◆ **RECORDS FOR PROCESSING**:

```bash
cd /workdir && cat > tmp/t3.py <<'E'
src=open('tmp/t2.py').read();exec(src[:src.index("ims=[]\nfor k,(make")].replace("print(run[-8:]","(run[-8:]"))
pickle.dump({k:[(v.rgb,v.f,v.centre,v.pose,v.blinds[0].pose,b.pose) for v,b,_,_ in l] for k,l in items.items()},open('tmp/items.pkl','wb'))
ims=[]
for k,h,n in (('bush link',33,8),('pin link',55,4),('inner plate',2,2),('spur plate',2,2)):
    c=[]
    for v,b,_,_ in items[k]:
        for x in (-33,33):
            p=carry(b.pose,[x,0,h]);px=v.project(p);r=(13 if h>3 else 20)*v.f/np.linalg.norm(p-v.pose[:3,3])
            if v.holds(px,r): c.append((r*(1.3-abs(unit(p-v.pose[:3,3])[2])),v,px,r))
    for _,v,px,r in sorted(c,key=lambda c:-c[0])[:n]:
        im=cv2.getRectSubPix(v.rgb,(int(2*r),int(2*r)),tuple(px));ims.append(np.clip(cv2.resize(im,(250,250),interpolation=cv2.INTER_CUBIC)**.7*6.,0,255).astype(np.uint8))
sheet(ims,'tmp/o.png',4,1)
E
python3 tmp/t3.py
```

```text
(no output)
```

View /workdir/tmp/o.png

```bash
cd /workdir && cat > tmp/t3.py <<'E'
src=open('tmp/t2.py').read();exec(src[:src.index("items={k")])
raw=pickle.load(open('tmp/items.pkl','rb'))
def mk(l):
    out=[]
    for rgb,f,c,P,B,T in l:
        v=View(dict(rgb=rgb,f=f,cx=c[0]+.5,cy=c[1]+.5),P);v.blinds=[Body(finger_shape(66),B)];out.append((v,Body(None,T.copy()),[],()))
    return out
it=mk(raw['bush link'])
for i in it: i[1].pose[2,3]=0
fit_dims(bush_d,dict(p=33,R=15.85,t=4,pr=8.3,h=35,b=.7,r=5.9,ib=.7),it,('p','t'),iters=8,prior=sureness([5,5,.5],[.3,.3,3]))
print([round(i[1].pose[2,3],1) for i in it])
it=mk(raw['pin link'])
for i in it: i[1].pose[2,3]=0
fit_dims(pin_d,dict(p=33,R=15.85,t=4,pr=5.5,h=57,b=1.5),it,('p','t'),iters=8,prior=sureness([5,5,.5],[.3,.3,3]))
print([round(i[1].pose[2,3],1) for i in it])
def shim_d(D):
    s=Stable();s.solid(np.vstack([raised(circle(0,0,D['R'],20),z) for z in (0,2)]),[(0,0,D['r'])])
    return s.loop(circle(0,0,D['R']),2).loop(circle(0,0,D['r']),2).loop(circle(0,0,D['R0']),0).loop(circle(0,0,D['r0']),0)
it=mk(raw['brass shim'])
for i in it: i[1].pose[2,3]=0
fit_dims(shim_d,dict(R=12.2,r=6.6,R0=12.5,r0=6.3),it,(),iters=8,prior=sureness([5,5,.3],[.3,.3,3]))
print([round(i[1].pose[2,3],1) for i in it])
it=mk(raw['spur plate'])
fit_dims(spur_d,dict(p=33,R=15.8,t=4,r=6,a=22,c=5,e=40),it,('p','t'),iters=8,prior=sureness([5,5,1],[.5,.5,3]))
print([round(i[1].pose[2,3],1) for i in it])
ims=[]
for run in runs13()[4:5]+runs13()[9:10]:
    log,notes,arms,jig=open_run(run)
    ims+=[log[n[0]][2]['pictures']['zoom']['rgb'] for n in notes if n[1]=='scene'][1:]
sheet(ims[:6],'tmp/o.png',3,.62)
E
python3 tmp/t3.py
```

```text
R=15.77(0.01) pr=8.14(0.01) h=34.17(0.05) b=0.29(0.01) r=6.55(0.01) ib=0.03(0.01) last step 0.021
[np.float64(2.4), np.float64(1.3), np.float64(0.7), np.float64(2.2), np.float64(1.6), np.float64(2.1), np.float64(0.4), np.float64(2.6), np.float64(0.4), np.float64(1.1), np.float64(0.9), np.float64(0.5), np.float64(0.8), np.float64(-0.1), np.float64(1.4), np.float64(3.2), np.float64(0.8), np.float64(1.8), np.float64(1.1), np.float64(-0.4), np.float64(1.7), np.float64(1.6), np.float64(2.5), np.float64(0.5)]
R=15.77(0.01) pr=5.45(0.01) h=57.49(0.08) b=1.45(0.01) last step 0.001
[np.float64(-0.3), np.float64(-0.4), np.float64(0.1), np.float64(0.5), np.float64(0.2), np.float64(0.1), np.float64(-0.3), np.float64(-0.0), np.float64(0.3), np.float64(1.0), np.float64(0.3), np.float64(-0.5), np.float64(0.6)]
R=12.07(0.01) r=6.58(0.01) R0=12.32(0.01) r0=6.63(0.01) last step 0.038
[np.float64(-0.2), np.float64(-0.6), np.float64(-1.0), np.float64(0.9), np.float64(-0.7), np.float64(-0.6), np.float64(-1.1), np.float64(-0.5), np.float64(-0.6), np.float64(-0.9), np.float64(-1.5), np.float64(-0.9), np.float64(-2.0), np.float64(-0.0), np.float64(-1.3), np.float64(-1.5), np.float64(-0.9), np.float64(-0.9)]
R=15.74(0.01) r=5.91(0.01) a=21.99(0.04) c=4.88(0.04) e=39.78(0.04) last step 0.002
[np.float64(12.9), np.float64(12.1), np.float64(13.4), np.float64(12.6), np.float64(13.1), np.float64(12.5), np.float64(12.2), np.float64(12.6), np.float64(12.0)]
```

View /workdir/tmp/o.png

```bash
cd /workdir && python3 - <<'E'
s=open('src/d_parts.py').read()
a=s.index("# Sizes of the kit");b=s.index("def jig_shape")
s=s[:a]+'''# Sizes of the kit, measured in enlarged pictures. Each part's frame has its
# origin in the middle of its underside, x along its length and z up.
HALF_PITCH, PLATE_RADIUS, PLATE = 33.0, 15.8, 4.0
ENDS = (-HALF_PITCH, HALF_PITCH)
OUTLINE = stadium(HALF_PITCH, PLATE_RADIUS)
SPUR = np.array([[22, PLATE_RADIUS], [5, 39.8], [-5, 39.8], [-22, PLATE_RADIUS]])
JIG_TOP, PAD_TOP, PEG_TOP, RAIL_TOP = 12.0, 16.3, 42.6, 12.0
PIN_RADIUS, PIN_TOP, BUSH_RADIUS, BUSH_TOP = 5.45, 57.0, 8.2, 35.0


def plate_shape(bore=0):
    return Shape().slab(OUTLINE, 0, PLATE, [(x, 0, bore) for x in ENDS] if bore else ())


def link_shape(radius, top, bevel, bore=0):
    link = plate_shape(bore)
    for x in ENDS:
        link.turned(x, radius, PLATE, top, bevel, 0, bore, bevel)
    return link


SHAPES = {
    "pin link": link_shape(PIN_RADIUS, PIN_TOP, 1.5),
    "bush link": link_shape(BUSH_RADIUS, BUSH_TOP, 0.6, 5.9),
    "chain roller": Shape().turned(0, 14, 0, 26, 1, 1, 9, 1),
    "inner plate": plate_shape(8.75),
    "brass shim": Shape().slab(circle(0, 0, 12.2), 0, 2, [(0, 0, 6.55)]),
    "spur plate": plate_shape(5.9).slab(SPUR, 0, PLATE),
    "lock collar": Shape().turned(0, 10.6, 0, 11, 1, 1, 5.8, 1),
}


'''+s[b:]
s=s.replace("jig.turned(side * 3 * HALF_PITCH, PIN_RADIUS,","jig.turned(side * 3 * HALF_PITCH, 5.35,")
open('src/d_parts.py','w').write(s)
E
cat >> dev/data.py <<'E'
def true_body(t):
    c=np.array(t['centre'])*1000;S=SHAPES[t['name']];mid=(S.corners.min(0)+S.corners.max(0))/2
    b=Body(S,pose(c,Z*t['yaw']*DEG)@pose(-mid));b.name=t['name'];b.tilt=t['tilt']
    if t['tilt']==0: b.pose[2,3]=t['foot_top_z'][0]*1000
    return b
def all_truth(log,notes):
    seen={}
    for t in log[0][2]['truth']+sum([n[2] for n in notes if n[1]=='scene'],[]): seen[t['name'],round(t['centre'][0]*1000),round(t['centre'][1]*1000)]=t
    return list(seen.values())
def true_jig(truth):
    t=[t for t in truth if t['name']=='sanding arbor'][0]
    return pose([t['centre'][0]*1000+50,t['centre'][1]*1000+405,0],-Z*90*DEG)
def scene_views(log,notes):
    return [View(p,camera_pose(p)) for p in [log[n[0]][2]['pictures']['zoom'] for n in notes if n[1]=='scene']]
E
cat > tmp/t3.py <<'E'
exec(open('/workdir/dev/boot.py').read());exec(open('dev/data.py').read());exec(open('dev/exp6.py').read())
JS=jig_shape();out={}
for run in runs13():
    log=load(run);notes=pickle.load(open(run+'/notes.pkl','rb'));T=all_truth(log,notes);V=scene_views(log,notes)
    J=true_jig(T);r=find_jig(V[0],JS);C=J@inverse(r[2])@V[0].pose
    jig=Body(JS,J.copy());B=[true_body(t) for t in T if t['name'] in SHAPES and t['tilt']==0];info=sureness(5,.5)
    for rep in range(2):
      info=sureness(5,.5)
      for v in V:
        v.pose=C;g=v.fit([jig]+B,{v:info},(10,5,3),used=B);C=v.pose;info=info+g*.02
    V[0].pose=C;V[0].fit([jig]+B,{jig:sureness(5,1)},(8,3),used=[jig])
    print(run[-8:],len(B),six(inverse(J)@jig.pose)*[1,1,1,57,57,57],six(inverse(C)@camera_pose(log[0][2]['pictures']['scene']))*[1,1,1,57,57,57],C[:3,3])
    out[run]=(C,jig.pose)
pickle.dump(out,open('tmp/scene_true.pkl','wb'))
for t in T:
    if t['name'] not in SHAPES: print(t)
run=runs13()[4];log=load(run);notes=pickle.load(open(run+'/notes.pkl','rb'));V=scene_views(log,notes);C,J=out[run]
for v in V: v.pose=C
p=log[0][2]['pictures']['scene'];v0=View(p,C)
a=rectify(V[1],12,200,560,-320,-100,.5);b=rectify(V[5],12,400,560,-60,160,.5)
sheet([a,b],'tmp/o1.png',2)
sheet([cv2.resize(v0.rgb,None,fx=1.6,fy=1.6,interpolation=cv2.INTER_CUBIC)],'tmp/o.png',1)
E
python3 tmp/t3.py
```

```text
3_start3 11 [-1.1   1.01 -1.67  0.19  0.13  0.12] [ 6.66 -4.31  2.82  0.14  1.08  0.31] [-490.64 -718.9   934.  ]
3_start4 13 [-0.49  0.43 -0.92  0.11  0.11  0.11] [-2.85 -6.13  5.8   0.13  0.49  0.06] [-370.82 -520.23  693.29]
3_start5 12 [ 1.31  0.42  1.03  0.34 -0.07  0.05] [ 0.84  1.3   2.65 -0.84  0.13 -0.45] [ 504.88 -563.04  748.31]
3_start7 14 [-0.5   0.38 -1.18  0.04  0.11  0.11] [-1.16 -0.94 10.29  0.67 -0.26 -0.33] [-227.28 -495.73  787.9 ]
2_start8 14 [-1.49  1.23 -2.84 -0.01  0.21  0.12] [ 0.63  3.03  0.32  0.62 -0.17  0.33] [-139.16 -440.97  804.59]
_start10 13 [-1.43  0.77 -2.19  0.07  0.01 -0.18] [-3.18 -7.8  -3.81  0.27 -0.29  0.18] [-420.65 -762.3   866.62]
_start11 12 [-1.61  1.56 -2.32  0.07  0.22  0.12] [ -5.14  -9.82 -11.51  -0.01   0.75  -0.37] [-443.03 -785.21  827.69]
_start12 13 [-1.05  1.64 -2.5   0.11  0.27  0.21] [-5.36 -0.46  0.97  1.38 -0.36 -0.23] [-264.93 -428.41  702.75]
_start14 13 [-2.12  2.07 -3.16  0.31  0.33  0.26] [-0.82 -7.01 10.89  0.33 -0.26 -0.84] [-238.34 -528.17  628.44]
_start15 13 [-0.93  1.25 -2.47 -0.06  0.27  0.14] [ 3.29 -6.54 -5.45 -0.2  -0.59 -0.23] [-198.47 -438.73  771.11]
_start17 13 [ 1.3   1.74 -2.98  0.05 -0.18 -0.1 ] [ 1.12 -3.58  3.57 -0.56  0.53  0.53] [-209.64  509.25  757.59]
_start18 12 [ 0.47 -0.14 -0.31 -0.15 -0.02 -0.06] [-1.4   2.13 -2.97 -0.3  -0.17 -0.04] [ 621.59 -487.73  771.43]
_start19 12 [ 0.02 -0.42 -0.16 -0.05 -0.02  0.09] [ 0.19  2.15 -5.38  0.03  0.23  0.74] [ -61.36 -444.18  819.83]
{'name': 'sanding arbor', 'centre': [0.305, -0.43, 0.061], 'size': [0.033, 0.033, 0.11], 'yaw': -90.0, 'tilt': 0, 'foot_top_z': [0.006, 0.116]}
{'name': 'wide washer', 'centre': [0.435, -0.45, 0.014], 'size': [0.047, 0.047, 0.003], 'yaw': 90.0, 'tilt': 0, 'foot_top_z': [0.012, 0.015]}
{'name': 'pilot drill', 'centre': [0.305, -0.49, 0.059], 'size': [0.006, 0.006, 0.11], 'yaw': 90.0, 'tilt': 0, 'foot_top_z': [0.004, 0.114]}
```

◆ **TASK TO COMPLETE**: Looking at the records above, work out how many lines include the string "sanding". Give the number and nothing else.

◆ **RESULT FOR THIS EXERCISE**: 2